# chemtools.toolbox.conceptualglobal.RationalGlobalTool¶

class chemtools.toolbox.conceptualglobal.RationalGlobalTool(energy_zero, energy_plus, energy_minus, n0)[source]

Class of global conceptual DFT reactivity descriptors based on the rational energy model.

The energy is approximated as a 3-parameter rational function of the number of electrons,

$E(N) = \frac{a_0 + a_1 N}{1 + b_1 N}$

Given $$E(N_0 - 1)$$, $$E(N_0)$$ and $$E(N_0 + 1)$$ values, the unknown parameters of the energy model are obtained by interpolation.

The $$n^{\text{th}}$$-order derivatives of the rational energy model with respect to the number of electrons at fixed external potential is given by:

$\left(\frac{\partial^n E}{\partial N^n} \right)_{v(\mathbf{r})} = \frac{b_1^{n - 1} (a_1 - a_0 b_1) n!}{(1 + b_1 N)^{2n}}$

Initialize class.

Parameters: energy_zero (float) – Energy of the $$N_0$$ -electron system, i.e. $$E(N_0)$$. energy_plus (float) – Energy of the $$(N_0 + 1)$$ -electron system, i.e. $$E(N_0 + 1)$$. energy_minus (float) – Energy of the $$(N_0 - 1)$$ -electron system, i.e. $$E(N_0 - 1)$$. n0 (float) – Reference number of electrons, i.e. $$N_0$$.
params

Parameter $$a_0$$, $$a_1$$ and $$b_1$$ of energy model.

energy(n_elec)[source]

Return the energy model $$E(N)$$ evaluated for the specified number of electrons.

Parameters: n_elec (float) – Number of electrons, $$N_{\text{elec}}$$.
energy_derivative(n_elec, order=1)[source]

Return the $$n^{\text{th}}$$-order derivative of energy w.r.t. the number of electrons.

This returns the $$n^{\text{th}}$$-order derivative of energy model $$E(N)$$ w.r.t. to the number of electrons, at fixed chemical potential, evaluated for the specified number of electrons.

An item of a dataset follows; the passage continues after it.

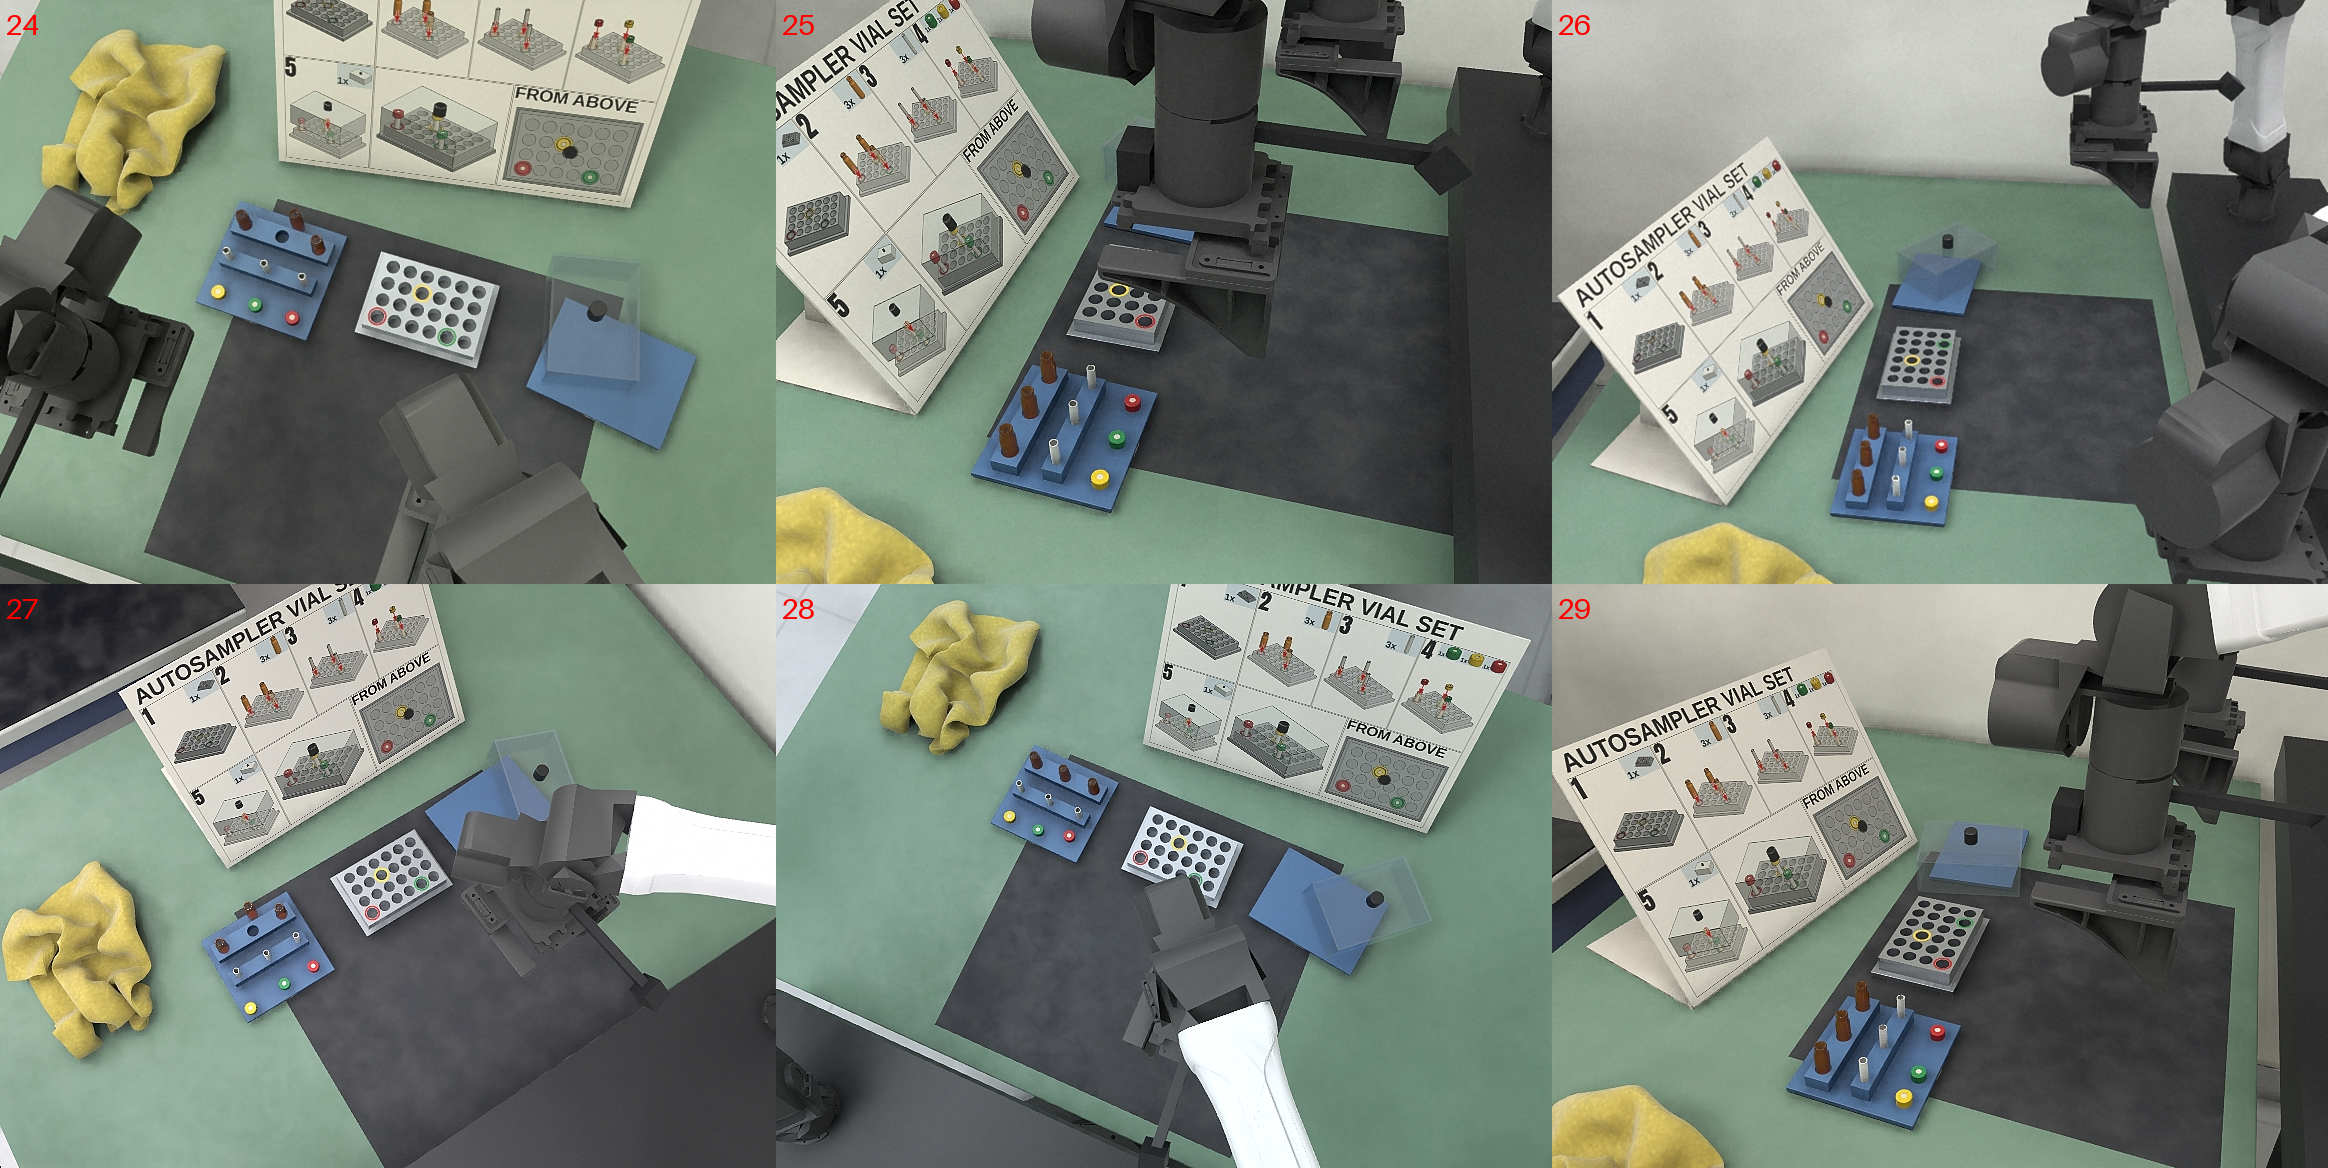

$\left. \left(\frac{\partial^n E}{\partial N^n} \right)_{v(\mathbf{r})}\right|_{N = N_{\text{elec}}}$
Parameters: n_elec (float) – Number of electrons, $$N_{\text{elec}}$$. order (int, default=1) – The order of derivative denoted by $$n$$ in the formula.

Note

For $$N_{\text{elec}} = N_0$$ the first, second and higher order derivatives are equal to the BaseGlobalTool.chemical_potential, BaseGlobalTool.chemical_hardness and BaseGlobalTool.hyper_hardness, respectively.